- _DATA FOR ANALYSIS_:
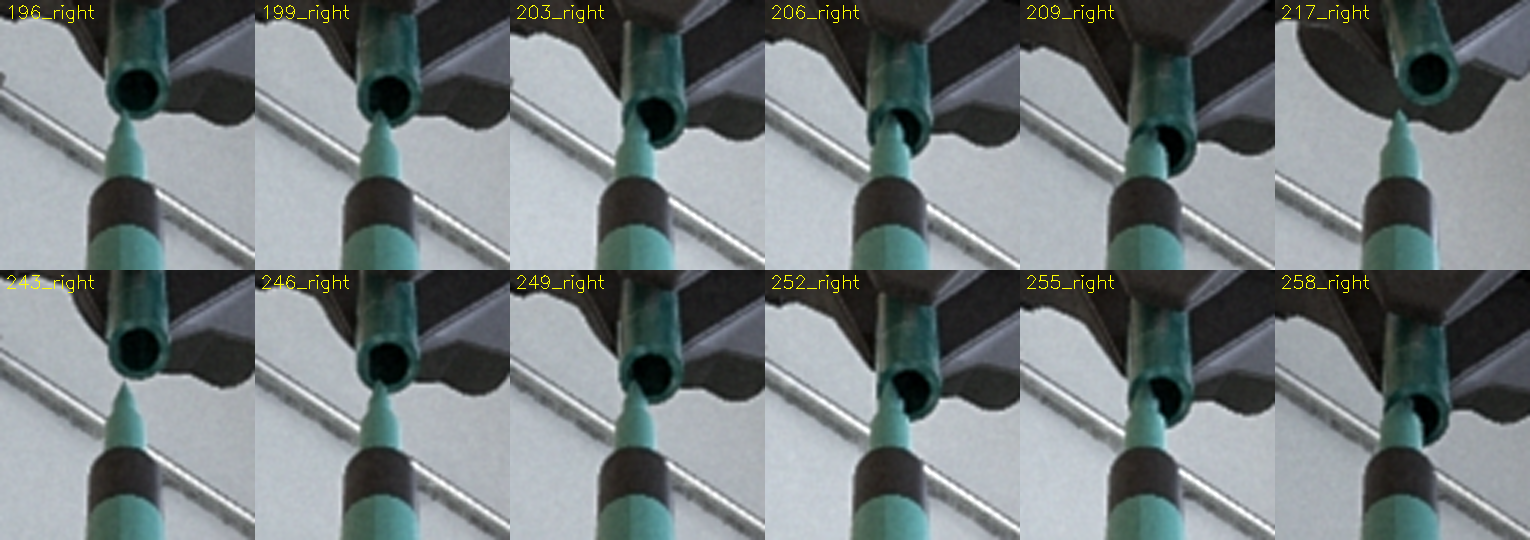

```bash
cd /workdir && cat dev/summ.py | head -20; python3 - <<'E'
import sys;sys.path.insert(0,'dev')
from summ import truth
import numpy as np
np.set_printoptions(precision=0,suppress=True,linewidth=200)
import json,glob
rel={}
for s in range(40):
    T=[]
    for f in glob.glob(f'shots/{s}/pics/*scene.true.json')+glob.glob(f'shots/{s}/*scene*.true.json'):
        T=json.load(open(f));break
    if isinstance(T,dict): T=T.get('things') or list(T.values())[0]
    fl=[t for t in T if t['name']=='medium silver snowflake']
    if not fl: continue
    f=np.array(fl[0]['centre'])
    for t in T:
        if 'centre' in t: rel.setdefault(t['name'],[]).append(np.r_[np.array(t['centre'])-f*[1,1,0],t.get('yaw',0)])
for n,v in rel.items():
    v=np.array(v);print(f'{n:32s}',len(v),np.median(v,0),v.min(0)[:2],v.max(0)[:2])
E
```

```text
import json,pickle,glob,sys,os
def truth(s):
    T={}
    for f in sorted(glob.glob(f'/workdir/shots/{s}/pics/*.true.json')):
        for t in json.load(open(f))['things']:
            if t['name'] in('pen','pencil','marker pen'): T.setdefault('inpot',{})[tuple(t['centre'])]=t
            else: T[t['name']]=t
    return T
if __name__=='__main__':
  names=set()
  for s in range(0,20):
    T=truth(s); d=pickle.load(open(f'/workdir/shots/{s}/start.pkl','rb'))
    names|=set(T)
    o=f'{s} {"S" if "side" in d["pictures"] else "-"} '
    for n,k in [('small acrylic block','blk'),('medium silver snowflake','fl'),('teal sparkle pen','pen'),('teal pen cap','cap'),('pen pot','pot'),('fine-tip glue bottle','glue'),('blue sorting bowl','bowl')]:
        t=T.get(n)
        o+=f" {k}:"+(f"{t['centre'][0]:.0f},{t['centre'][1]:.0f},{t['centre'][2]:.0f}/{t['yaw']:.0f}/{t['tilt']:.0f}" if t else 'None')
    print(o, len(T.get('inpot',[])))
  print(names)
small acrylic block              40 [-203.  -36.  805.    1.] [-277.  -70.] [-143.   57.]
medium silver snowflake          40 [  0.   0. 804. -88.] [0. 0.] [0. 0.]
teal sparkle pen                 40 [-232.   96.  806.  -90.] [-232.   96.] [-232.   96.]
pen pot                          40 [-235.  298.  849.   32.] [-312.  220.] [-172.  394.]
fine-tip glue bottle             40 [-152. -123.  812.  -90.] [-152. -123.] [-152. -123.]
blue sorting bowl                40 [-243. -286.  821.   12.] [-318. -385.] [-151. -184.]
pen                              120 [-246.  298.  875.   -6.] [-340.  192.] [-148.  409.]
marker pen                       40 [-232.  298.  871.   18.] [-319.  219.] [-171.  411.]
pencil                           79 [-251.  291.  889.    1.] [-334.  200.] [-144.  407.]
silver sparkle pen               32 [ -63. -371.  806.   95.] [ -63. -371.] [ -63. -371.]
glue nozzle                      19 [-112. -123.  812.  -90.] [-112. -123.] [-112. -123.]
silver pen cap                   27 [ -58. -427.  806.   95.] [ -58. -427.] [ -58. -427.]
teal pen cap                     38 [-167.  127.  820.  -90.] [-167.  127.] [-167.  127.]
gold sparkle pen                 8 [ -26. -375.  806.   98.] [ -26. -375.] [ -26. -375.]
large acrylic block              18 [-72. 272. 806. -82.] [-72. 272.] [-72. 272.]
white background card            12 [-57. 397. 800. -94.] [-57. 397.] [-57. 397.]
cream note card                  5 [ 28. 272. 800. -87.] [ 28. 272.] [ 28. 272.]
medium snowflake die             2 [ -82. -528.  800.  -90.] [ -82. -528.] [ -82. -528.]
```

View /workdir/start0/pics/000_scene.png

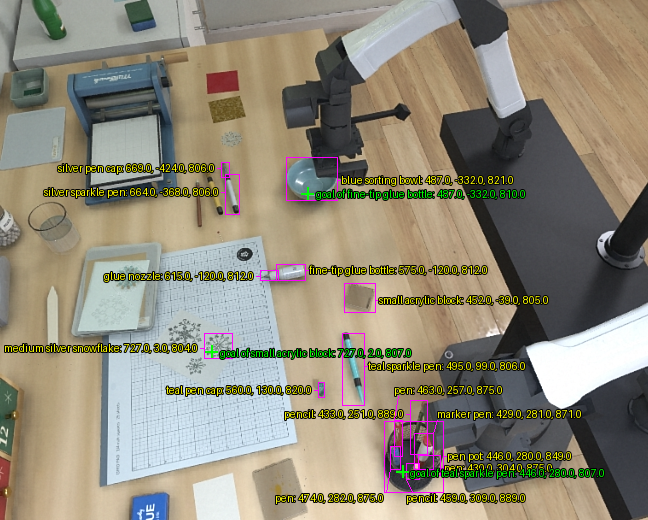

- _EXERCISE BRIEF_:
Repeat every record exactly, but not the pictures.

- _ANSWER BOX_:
```bash
cd /workdir && cat dev/summ.py | head -20; python3 - <<'E'
import sys;sys.path.insert(0,'dev')
from summ import truth
import numpy as np
np.set_printoptions(precision=0,suppress=True,linewidth=200)
import json,glob
rel={}
for s in range(40):
    T=[]
    for f in glob.glob(f'shots/{s}/pics/*scene.true.json')+glob.glob(f'shots/{s}/*scene*.true.json'):
        T=json.load(open(f));break
    if isinstance(T,dict): T=T.get('things') or list(T.values())[0]
    fl=[t for t in T if t['name']=='medium silver snowflake']
    if not fl: continue
    f=np.array(fl[0]['centre'])
    for t in T:
        if 'centre' in t: rel.setdefault(t['name'],[]).append(np.r_[np.array(t['centre'])-f*[1,1,0],t.get('yaw',0)])
for n,v in rel.items():
    v=np.array(v);print(f'{n:32s}',len(v),np.median(v,0),v.min(0)[:2],v.max(0)[:2])
E
```

```text
import json,pickle,glob,sys,os
def truth(s):
    T={}
    for f in sorted(glob.glob(f'/workdir/shots/{s}/pics/*.true.json')):
        for t in json.load(open(f))['things']:
            if t['name'] in('pen','pencil','marker pen'): T.setdefault('inpot',{})[tuple(t['centre'])]=t
            else: T[t['name']]=t
    return T
if __name__=='__main__':
  names=set()
  for s in range(0,20):
    T=truth(s); d=pickle.load(open(f'/workdir/shots/{s}/start.pkl','rb'))
    names|=set(T)
    o=f'{s} {"S" if "side" in d["pictures"] else "-"} '
    for n,k in [('small acrylic block','blk'),('medium silver snowflake','fl'),('teal sparkle pen','pen'),('teal pen cap','cap'),('pen pot','pot'),('fine-tip glue bottle','glue'),('blue sorting bowl','bowl')]:
        t=T.get(n)
        o+=f" {k}:"+(f"{t['centre'][0]:.0f},{t['centre'][1]:.0f},{t['centre'][2]:.0f}/{t['yaw']:.0f}/{t['tilt']:.0f}" if t else 'None')
    print(o, len(T.get('inpot',[])))
  print(names)
small acrylic block              40 [-203.  -36.  805.    1.] [-277.  -70.] [-143.   57.]
medium silver snowflake          40 [  0.   0. 804. -88.] [0. 0.] [0. 0.]
teal sparkle pen                 40 [-232.   96.  806.  -90.] [-232.   96.] [-232.   96.]
pen pot                          40 [-235.  298.  849.   32.] [-312.  220.] [-172.  394.]
fine-tip glue bottle             40 [-152. -123.  812.  -90.] [-152. -123.] [-152. -123.]
blue sorting bowl                40 [-243. -286.  821.   12.] [-318. -385.] [-151. -184.]
pen                              120 [-246.  298.  875.   -6.] [-340.  192.] [-148.  409.]
marker pen                       40 [-232.  298.  871.   18.] [-319.  219.] [-171.  411.]
pencil                           79 [-251.  291.  889.    1.] [-334.  200.] [-144.  407.]
silver sparkle pen               32 [ -63. -371.  806.   95.] [ -63. -371.] [ -63. -371.]
glue nozzle                      19 [-112. -123.  812.  -90.] [-112. -123.] [-112. -123.]
silver pen cap                   27 [ -58. -427.  806.   95.] [ -58. -427.] [ -58. -427.]
teal pen cap                     38 [-167.  127.  820.  -90.] [-167.  127.] [-167.  127.]
gold sparkle pen                 8 [ -26. -375.  806.   98.] [ -26. -375.] [ -26. -375.]
large acrylic block              18 [-72. 272. 806. -82.] [-72. 272.] [-72. 272.]
white background card            12 [-57. 397. 800. -94.] [-57. 397.] [-57. 397.]
cream note card                  5 [ 28. 272. 800. -87.] [ 28. 272.] [ 28. 272.]
medium snowflake die             2 [ -82. -528.  800.  -90.] [ -82. -528.] [ -82. -528.]
```

View /workdir/start0/pics/000_scene.png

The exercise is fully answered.